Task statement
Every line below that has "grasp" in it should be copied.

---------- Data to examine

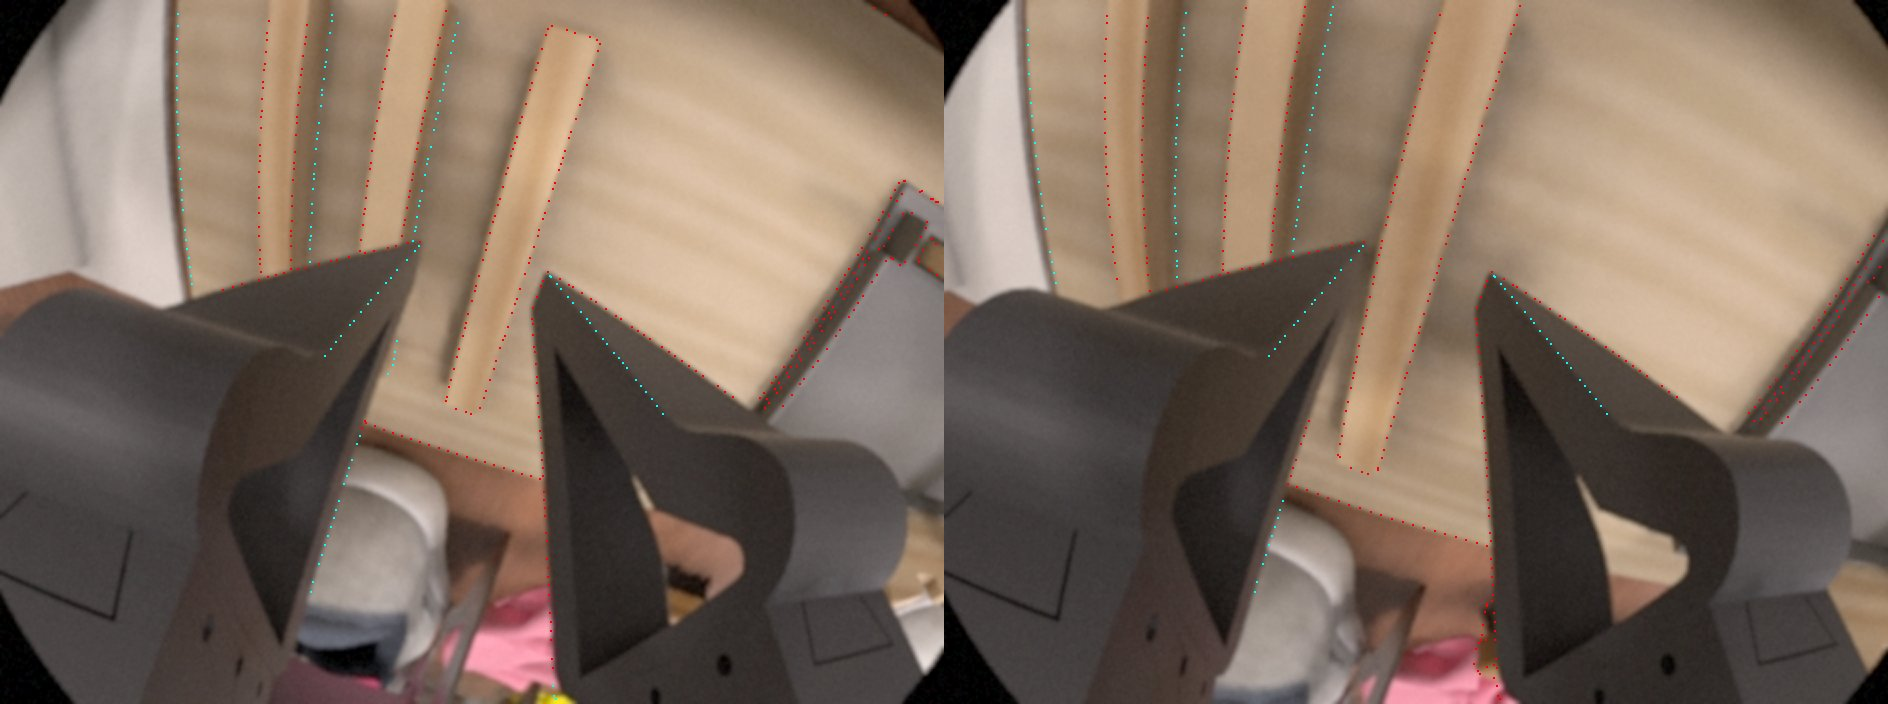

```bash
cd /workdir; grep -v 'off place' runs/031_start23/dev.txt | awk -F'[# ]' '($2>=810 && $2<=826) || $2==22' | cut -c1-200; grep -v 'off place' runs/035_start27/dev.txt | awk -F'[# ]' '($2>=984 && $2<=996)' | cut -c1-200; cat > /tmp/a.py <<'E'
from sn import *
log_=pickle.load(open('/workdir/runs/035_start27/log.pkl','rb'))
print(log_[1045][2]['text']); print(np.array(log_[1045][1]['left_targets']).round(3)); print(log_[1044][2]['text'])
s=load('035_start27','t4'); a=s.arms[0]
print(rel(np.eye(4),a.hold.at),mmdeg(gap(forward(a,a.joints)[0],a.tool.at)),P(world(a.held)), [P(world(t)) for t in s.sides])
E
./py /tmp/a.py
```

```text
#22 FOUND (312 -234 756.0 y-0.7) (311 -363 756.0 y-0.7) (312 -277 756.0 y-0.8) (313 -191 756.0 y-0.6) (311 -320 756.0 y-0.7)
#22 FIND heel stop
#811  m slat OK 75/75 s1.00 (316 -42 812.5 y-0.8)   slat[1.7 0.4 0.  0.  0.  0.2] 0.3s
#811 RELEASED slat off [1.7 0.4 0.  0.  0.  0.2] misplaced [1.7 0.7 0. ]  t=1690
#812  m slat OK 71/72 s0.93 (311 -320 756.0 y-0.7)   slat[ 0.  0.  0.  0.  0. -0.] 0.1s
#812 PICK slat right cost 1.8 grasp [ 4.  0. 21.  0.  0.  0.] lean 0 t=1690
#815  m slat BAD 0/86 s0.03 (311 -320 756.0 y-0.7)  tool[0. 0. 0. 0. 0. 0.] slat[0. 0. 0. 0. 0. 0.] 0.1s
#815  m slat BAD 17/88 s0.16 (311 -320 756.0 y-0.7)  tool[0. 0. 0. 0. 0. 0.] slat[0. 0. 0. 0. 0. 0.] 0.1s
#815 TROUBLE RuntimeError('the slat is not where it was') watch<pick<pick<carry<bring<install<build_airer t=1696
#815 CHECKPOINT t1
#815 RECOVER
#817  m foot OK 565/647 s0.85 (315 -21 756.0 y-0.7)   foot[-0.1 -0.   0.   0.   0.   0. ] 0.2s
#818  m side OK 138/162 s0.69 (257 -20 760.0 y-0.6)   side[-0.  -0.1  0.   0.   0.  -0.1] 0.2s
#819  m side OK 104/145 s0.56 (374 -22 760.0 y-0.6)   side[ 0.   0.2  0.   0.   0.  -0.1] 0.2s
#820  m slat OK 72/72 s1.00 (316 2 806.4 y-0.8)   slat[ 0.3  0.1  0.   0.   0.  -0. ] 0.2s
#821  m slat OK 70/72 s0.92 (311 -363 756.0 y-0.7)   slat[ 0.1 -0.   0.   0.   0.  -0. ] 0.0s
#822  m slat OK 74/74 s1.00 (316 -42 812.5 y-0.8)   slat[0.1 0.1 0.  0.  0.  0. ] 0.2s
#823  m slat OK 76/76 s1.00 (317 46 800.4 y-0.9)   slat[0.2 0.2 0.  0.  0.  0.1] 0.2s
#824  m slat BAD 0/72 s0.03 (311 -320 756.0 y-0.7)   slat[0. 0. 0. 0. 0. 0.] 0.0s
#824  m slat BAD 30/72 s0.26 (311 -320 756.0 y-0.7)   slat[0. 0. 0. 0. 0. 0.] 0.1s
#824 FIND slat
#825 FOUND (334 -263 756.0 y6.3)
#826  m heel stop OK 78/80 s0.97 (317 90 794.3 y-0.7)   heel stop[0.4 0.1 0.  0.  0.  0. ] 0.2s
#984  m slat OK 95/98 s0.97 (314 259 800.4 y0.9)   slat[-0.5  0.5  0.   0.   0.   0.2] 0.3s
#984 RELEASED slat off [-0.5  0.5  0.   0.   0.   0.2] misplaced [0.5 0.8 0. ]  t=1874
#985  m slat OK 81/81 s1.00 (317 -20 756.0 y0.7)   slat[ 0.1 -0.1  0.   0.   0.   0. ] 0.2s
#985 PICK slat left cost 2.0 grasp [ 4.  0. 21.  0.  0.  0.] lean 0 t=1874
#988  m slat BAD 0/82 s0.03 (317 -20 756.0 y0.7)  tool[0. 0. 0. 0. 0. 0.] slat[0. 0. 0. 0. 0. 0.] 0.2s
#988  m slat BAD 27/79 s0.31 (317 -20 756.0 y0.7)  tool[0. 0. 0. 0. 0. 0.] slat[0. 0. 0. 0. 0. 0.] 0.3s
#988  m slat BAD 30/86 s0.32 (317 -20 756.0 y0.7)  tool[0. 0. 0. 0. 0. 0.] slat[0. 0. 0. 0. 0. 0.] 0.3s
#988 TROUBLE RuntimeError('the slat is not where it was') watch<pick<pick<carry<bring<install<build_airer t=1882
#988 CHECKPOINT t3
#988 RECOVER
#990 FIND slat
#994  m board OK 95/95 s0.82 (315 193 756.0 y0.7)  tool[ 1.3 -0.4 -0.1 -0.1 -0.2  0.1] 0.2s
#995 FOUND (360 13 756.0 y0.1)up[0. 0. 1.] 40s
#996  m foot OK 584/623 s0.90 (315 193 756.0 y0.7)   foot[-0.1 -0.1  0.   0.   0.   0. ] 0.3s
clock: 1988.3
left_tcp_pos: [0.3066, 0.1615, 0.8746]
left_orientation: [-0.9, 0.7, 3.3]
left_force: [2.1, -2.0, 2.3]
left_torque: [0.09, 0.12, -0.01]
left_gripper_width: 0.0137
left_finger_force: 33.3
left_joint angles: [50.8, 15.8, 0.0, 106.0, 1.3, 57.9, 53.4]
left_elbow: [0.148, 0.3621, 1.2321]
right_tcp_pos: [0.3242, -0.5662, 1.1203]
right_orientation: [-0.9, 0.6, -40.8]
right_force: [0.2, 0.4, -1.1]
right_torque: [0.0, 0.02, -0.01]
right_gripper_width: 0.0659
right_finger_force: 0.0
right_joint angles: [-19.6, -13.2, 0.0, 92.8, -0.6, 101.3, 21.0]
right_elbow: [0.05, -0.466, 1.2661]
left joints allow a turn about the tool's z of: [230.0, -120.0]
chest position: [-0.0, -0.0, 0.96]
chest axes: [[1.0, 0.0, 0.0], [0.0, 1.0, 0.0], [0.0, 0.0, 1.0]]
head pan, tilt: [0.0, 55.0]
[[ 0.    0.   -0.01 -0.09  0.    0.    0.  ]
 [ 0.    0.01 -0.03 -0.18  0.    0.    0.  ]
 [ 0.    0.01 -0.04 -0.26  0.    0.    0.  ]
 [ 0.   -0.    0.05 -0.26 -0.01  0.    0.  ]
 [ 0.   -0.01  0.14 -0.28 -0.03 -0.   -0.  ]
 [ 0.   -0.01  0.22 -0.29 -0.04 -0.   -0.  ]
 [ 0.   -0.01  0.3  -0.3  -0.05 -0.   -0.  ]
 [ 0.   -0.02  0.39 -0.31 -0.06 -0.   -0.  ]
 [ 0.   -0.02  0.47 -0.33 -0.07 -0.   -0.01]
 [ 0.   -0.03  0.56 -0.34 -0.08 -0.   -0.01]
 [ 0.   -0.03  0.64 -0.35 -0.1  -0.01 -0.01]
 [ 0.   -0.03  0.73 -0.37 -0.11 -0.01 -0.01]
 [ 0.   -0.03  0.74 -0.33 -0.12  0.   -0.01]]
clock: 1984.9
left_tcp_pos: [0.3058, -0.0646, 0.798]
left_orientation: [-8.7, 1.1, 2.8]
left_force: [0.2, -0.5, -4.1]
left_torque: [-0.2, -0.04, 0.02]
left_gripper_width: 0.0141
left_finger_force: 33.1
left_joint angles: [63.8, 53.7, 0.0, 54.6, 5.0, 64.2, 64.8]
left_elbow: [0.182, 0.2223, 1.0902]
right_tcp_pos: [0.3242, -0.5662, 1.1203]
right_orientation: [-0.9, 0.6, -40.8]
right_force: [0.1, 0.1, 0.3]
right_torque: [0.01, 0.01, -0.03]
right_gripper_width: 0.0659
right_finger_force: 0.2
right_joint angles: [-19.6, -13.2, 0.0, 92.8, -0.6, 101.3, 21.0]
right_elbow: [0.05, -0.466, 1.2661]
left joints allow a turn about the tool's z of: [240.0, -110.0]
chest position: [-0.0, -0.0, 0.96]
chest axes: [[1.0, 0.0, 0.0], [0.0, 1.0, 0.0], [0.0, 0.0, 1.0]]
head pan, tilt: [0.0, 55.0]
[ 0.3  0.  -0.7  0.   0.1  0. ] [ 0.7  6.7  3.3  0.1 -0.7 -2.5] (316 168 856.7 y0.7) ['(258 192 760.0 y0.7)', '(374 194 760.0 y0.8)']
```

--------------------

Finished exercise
#812 PICK slat right cost 1.8 grasp [ 4.  0. 21.  0.  0.  0.] lean 0 t=1690
#985 PICK slat left cost 2.0 grasp [ 4.  0. 21.  0.  0.  0.] lean 0 t=1874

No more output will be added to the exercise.